With employees working in waste management classified as key workers, the majority of SUEZ’s 5,500 people are still out collecting recycling and waste from our homes and businesses, cleaning our streets and running sorting, recycling, processing, landfill and energy-from-waste facilities for the country behind the scenes.

I wanted to discover how they communicate with such a dispersed and operational workforce, particularly at the moment.

Further reading: How to communicate with remote workers.

Q) What are the challenges of communicating with your people remotely?

The majority of our employees have very practical, operational roles that mean they are rarely, if ever, at a desk. Our people are predominantly drivers, site operatives, engineers, loaders.  Over half our staff do not have a work laptop, phone or email account, as they don’t need it for their jobs.

Picture credit: SUEZ.

Many of those that do and can access our digital systems, don’t do so regularly as their roles are operational.

If they do sit down at a desk, their time is very limited. We also have many shift workers, and people whose job requires them to travel a lot and cover large areas. Not to mention the fact the we have sites as far north as Inverness, Scotland and as far south as Poole, Dorset. We also have a fair number of our people whose first language is not English.

Q) What are the new challenges posed by the pandemic?

The pandemic has presented new challenges, the main one being that most of our senior management team and business support functions are now working from home, in order to assist with the government’s safety measures for the country, while the majority of our teams are out in the field as key workers.

Normally, half of my comms team is based out around the business and the rest get out and about in the business regularly. We are currently all working from home. The challenge is not just that most of our employees are remote to us, but we are also more remote to them. This makes it harder to know what matters to them.

It is also very tough for our teams right now, as it is for all key workers. They are working very hard, for longer hours and in smaller teams to aid social distancing.

However, we have a very engaged workforce because we have concentrated over the years on being close to our people, prioritising getting and responding to feedback and focused on manager engagement.

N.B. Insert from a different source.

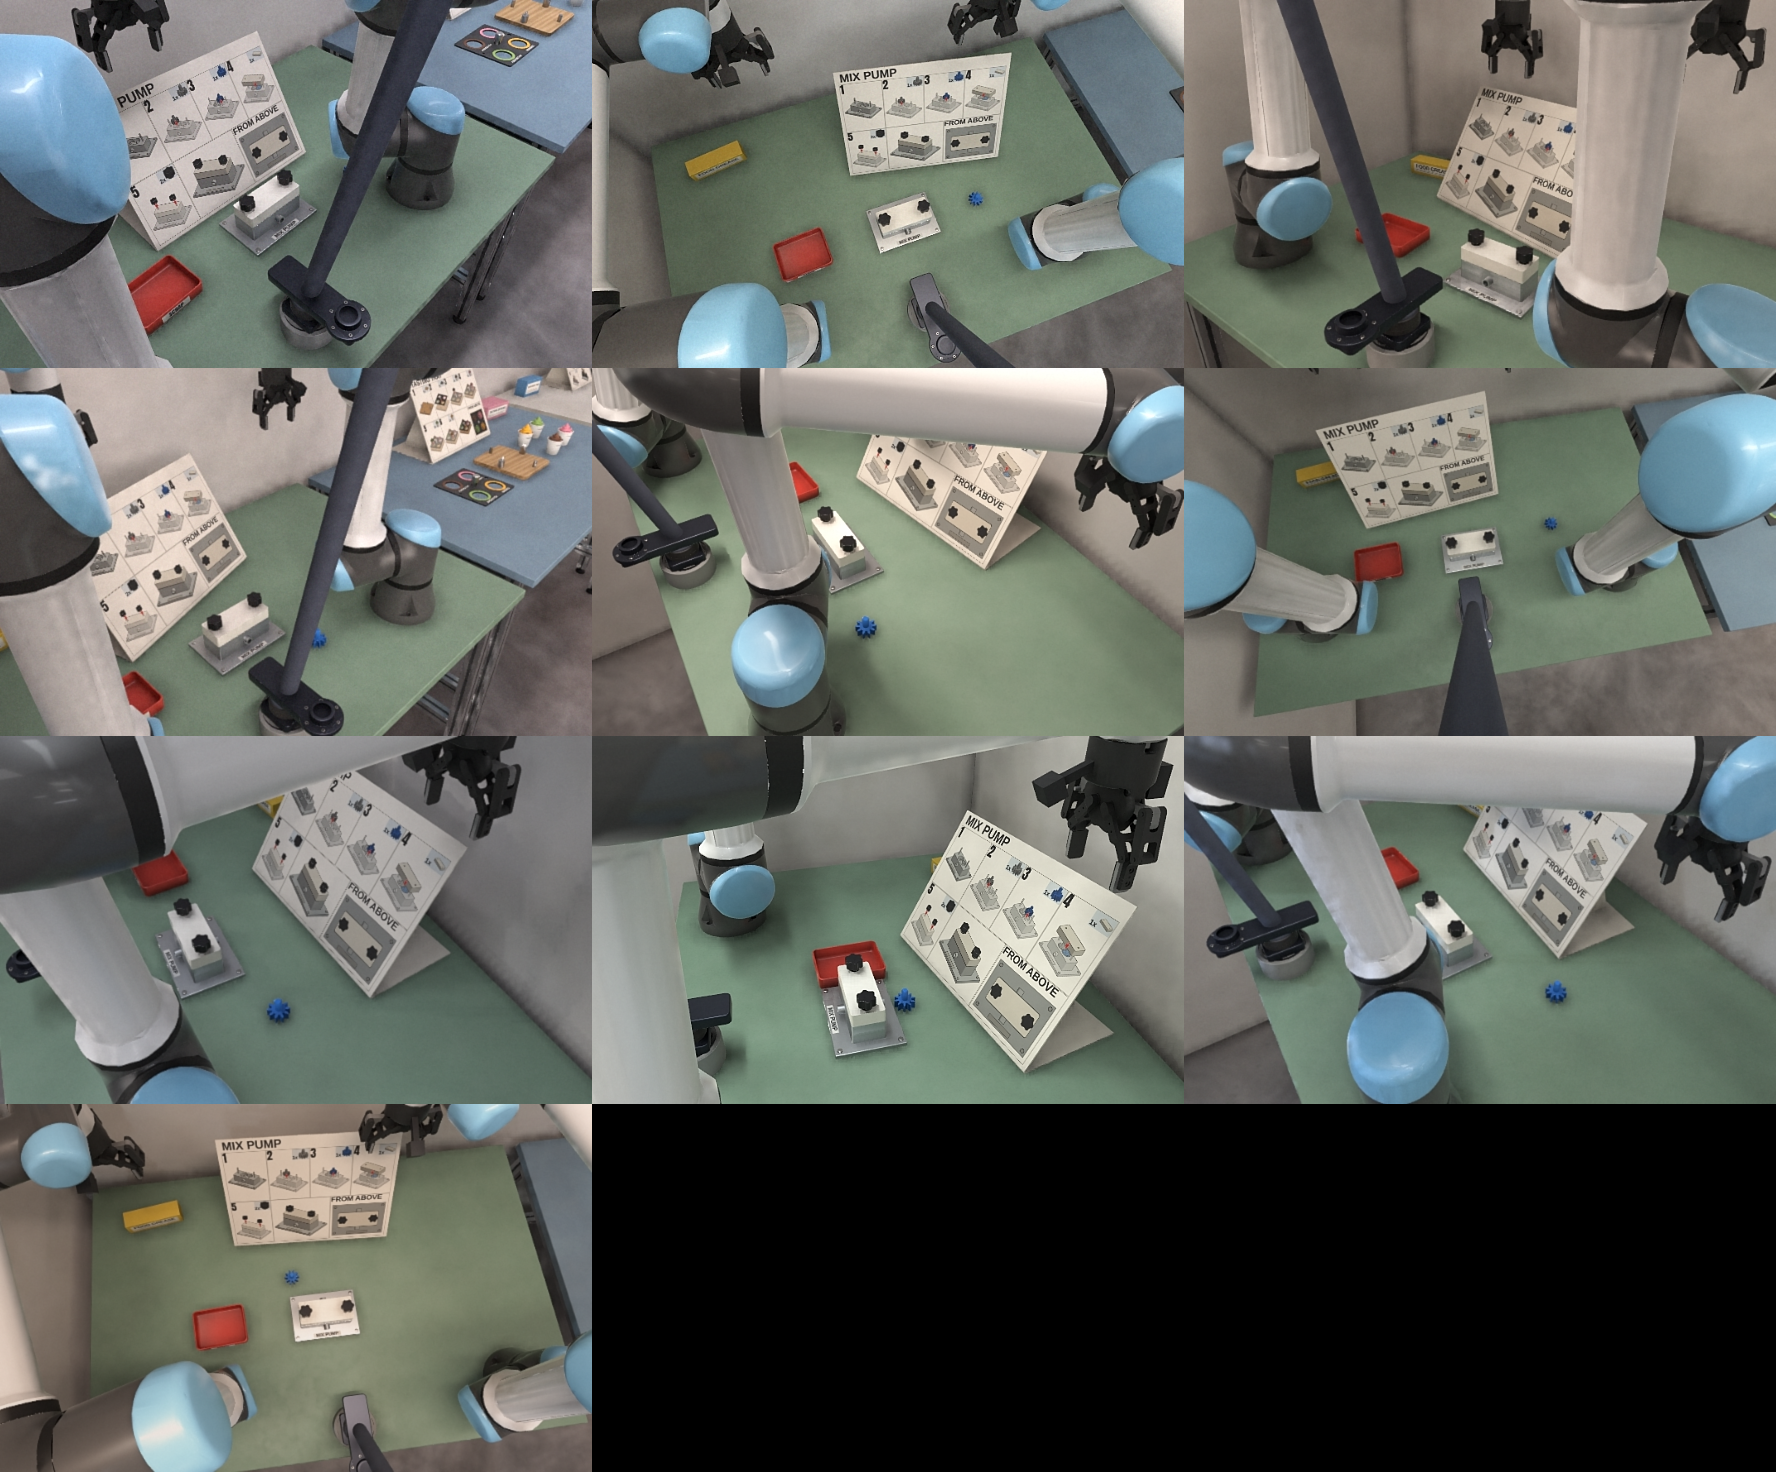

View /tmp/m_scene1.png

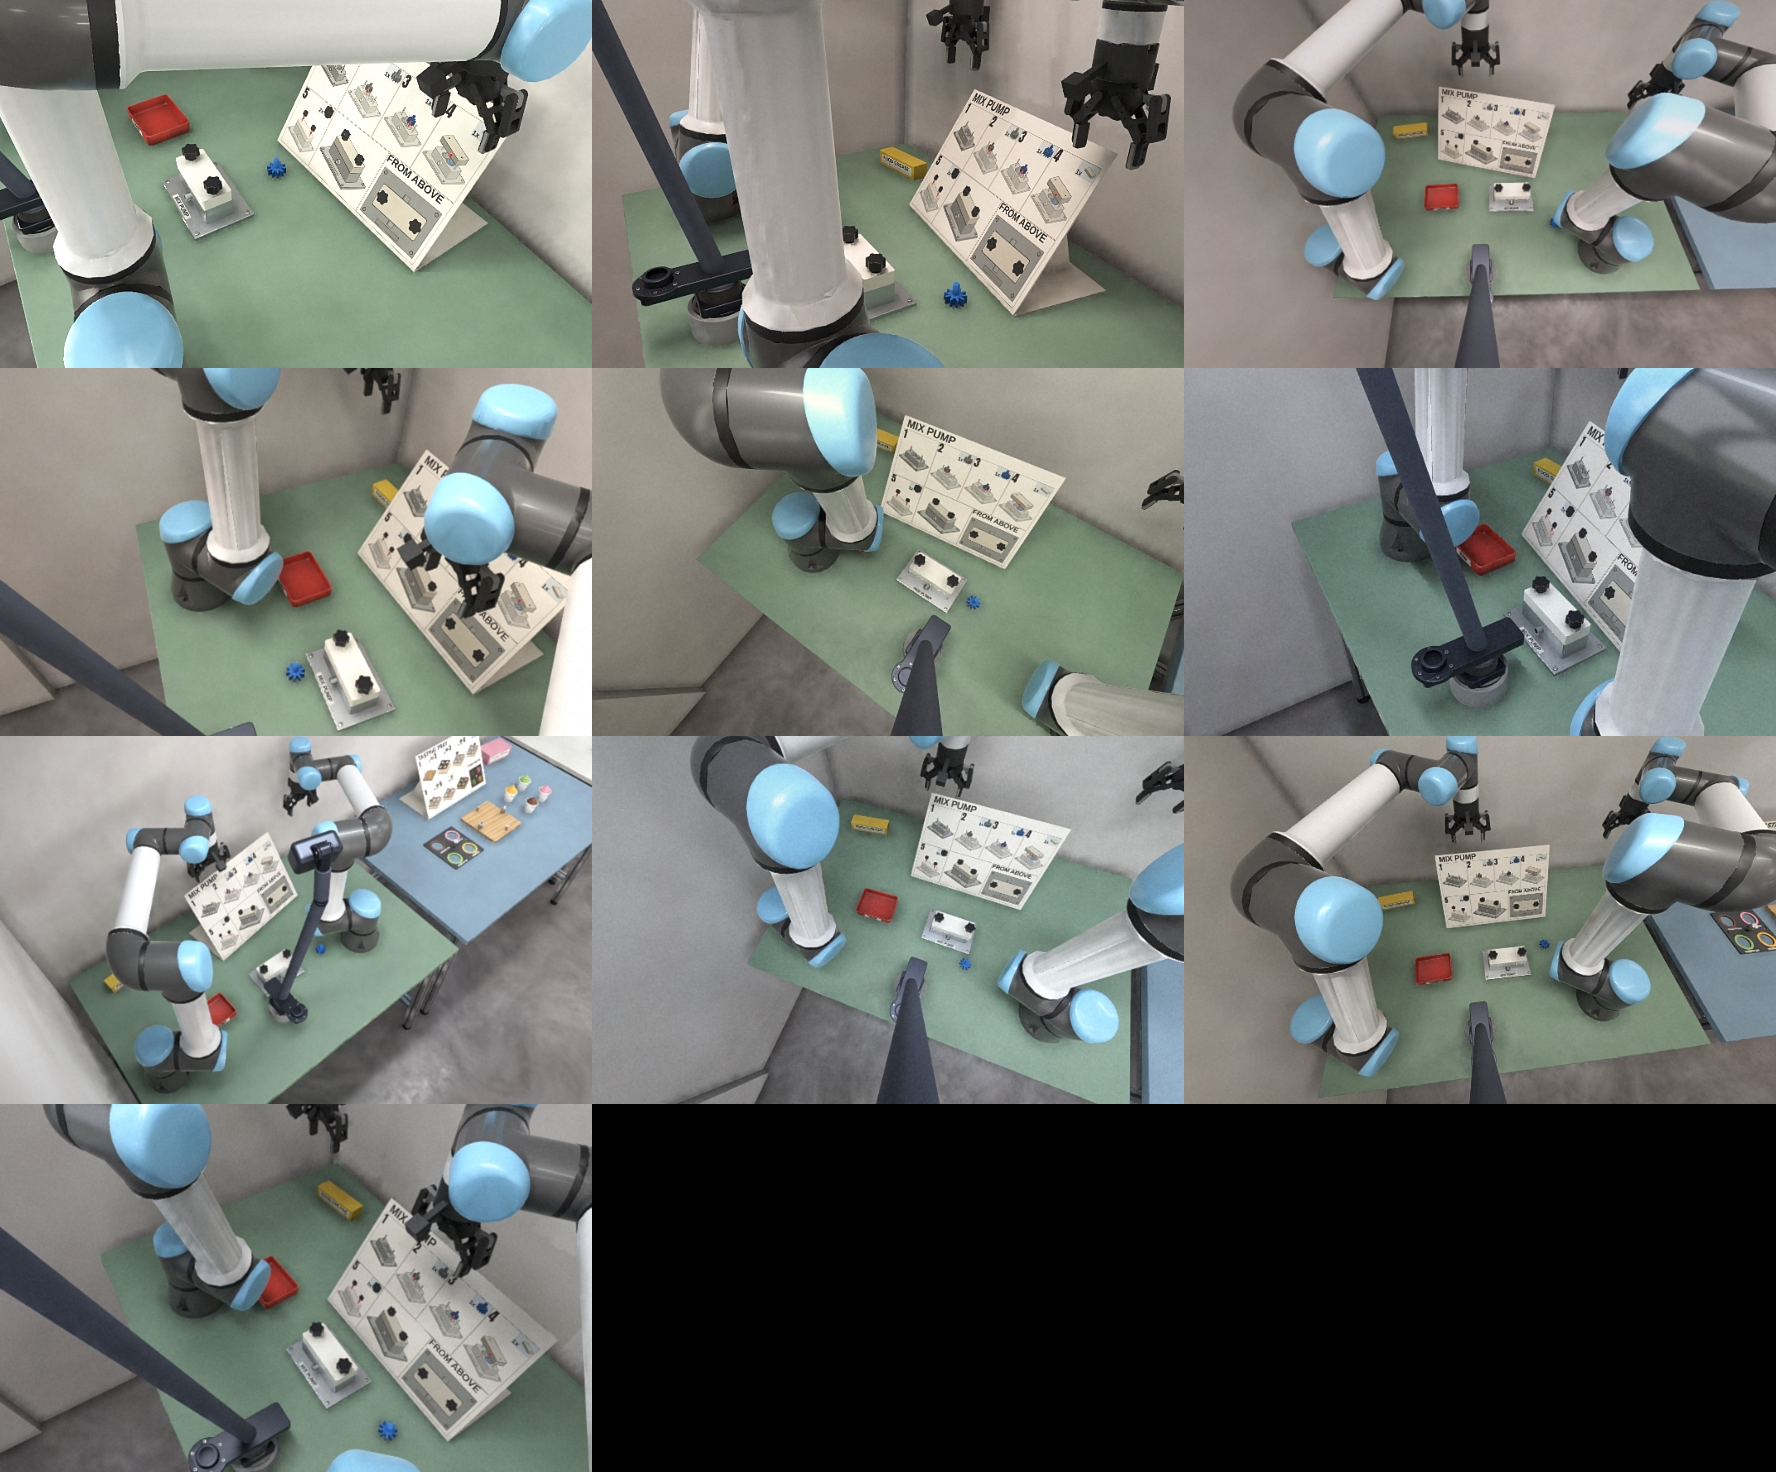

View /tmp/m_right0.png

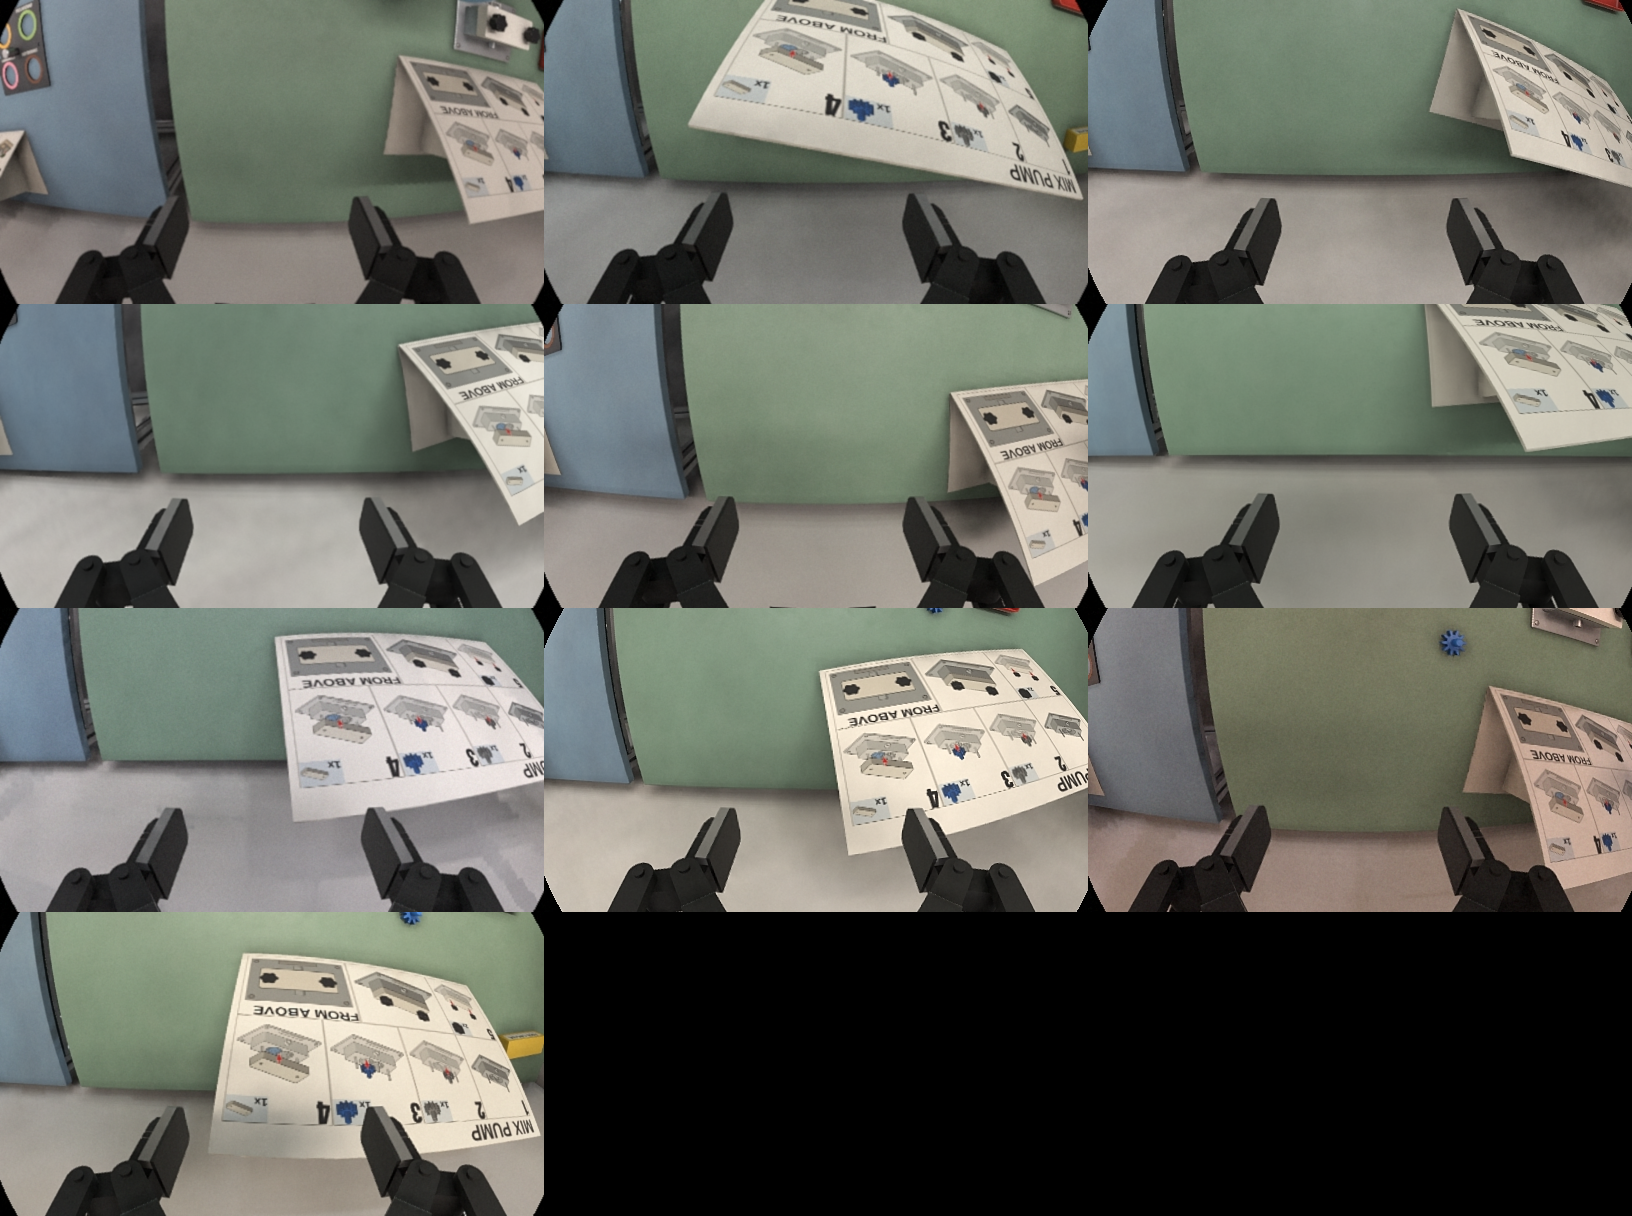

We don’t have the fanciest systems or the biggest communications budget. But ultimately, it has reinforced the strong sense of family that the business has, despite its relatively large size and geographical spread.

Q) What is your approach to internal communication as a company?

A It sounds clichéd, but SUEZ really does have a family culture and actively invests in its people, so many who join the company stay for 10, 20 or even 30 years. I joined at 28 as Head of Comms and planned to stay a couple of years. I am still here as I love my job. Our people are very passionate about what they do due to the environmental role our company plays.

Keeping people interested for that long means you have to try and keep it fresh as much as possible.

We have a strong culture of coming together and sharing across the business – most managers have daily or weekly meeting with the teams, so for important projects or campaigns, we produce printed presentation packs that managers can hold up during these meetings.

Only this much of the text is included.